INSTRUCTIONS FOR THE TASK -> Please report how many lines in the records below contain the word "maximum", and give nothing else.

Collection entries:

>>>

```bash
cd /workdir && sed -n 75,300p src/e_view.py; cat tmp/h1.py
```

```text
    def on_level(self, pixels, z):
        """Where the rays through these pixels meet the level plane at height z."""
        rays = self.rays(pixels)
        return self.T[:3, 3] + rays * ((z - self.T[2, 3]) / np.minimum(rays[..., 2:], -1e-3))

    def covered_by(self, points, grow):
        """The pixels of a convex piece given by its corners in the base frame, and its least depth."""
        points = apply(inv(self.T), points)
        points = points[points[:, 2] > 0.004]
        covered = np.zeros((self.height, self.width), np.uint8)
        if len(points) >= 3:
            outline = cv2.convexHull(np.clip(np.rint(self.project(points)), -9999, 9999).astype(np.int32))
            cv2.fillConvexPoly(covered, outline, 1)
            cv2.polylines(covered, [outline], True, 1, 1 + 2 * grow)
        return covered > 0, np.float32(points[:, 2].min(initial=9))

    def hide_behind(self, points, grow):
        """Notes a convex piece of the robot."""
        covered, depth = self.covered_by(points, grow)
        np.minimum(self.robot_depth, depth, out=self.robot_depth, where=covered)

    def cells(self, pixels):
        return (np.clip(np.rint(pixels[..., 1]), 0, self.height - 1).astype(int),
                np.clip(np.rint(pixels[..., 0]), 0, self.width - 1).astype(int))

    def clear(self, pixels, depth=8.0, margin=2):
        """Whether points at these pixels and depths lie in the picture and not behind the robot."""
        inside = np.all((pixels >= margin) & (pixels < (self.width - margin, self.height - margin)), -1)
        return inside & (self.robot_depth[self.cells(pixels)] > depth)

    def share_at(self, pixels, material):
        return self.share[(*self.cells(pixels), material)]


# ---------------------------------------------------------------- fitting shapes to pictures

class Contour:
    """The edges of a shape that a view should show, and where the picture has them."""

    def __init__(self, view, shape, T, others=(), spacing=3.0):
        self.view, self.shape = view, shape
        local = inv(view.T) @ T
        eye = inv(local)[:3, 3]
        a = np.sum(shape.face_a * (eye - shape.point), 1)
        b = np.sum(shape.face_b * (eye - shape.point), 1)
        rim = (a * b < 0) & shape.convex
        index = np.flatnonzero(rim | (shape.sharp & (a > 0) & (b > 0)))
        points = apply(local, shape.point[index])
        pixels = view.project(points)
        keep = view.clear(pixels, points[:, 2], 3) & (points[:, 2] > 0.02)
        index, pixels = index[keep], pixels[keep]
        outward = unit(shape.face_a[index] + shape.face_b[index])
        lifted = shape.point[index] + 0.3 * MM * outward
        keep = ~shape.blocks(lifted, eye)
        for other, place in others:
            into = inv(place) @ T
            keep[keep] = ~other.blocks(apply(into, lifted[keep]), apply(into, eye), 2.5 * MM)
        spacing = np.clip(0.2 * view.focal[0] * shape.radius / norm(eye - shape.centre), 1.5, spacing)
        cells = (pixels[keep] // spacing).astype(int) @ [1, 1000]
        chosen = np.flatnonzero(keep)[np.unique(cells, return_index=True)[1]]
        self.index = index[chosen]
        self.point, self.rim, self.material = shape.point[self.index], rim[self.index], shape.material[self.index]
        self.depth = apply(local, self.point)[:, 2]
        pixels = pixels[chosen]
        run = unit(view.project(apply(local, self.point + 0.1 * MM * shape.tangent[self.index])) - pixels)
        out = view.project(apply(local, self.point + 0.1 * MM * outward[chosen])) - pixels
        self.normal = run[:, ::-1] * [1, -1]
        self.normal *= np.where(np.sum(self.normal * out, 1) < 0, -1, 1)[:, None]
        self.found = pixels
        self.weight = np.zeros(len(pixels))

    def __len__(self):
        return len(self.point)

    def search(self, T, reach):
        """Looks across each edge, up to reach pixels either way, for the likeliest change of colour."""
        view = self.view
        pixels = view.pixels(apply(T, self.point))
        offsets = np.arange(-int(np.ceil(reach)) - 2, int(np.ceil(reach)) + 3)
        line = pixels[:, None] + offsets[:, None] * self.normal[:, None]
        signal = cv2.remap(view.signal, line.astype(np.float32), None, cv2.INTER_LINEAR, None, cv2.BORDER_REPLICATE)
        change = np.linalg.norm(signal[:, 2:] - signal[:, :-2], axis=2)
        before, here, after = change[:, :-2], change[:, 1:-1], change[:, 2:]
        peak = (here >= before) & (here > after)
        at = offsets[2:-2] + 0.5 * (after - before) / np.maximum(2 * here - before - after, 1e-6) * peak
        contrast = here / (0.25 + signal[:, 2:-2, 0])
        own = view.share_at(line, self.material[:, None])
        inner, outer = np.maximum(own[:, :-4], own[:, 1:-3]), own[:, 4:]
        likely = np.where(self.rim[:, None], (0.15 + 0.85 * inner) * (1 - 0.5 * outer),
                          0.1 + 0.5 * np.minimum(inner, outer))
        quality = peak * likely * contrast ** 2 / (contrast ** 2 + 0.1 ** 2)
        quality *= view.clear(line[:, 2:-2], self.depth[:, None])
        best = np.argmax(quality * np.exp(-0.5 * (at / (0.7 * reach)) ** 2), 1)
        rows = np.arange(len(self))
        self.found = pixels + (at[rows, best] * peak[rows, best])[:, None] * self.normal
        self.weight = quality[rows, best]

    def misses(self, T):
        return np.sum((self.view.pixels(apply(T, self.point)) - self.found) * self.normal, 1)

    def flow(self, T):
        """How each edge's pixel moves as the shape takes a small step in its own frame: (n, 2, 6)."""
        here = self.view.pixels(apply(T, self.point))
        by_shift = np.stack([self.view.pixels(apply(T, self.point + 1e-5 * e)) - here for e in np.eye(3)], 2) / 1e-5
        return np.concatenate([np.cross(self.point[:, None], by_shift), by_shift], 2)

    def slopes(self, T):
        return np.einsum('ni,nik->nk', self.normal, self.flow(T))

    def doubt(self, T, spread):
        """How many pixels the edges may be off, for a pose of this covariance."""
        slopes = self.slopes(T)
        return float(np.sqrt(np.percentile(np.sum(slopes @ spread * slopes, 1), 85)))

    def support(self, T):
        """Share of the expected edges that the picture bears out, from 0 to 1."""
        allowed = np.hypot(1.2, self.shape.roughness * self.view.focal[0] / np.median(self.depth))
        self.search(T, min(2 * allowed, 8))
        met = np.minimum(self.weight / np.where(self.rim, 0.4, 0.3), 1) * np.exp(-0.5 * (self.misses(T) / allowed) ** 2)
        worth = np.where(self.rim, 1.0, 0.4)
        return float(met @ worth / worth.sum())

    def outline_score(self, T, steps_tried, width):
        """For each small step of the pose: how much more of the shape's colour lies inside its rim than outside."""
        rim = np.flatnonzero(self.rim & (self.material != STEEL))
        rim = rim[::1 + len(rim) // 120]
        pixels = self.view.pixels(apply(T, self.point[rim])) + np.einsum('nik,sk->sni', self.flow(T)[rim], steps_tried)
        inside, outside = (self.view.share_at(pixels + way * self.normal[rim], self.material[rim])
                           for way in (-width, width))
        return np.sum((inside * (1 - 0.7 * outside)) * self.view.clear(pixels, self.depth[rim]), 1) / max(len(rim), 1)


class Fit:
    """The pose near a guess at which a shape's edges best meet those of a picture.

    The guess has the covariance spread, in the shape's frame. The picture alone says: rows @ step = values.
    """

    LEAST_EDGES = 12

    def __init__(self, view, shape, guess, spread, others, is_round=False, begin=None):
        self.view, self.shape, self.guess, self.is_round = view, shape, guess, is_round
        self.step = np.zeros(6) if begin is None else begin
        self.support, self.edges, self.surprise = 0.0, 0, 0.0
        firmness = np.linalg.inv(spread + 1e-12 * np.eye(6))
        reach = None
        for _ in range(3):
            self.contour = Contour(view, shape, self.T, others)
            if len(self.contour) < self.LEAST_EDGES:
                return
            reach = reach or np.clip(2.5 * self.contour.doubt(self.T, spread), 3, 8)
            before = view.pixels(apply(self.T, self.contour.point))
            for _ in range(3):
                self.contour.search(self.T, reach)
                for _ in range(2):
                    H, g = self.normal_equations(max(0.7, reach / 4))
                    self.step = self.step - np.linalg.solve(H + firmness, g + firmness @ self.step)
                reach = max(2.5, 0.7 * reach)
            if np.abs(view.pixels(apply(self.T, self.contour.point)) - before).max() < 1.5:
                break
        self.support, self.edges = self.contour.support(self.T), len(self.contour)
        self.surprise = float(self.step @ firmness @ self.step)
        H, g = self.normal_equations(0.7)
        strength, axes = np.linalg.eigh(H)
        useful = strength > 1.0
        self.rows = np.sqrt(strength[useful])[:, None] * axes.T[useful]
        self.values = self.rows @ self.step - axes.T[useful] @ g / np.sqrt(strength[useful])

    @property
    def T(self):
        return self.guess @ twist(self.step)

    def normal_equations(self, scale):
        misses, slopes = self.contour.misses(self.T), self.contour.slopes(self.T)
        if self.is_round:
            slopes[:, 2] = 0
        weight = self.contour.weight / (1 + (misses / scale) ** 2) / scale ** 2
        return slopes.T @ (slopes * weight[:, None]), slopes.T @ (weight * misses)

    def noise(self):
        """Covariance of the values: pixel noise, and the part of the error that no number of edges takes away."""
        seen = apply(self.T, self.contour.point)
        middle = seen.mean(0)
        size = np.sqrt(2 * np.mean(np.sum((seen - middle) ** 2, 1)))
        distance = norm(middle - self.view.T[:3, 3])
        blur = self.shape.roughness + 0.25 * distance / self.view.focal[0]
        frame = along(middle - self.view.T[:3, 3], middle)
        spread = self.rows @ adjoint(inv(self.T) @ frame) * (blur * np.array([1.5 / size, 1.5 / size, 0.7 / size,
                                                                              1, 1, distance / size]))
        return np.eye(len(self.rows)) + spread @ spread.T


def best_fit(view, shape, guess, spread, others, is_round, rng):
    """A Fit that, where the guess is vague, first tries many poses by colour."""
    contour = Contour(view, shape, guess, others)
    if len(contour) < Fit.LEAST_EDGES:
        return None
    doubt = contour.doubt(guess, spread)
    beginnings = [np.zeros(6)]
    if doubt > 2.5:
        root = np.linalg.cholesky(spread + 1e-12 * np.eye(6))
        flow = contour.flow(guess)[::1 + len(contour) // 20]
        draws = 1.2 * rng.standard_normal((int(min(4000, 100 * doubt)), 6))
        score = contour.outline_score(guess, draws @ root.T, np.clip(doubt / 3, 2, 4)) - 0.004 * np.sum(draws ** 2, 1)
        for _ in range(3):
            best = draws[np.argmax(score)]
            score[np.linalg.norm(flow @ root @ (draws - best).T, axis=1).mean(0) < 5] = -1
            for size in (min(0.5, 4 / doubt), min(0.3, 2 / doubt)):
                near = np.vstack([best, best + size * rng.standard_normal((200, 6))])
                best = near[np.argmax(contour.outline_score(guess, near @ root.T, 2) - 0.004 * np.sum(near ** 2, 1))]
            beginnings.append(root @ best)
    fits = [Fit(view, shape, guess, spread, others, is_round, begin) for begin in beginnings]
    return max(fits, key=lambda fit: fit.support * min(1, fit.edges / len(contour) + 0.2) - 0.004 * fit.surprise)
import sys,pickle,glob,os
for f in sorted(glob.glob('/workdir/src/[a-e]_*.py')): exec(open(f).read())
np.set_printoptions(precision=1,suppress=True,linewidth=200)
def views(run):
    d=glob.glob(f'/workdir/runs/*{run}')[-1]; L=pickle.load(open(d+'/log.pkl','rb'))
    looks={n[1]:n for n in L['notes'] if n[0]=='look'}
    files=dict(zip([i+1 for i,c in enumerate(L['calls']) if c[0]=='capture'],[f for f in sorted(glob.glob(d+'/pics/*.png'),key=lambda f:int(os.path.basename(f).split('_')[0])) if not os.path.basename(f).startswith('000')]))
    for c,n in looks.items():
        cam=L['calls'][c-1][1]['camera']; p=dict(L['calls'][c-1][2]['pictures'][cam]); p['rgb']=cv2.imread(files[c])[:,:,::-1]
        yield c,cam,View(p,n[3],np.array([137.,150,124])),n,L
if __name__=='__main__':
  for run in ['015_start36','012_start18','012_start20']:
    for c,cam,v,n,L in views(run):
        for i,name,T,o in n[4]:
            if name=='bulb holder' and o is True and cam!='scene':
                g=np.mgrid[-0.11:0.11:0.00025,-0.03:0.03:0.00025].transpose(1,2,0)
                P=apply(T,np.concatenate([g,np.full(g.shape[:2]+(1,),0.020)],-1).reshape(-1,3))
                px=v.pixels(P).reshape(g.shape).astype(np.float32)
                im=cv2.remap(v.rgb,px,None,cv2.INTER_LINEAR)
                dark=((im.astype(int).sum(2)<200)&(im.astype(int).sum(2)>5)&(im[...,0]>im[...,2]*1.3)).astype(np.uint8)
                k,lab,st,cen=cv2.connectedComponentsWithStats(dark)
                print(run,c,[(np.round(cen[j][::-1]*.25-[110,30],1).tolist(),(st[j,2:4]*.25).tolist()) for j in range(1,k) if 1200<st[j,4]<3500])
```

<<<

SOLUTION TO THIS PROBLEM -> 2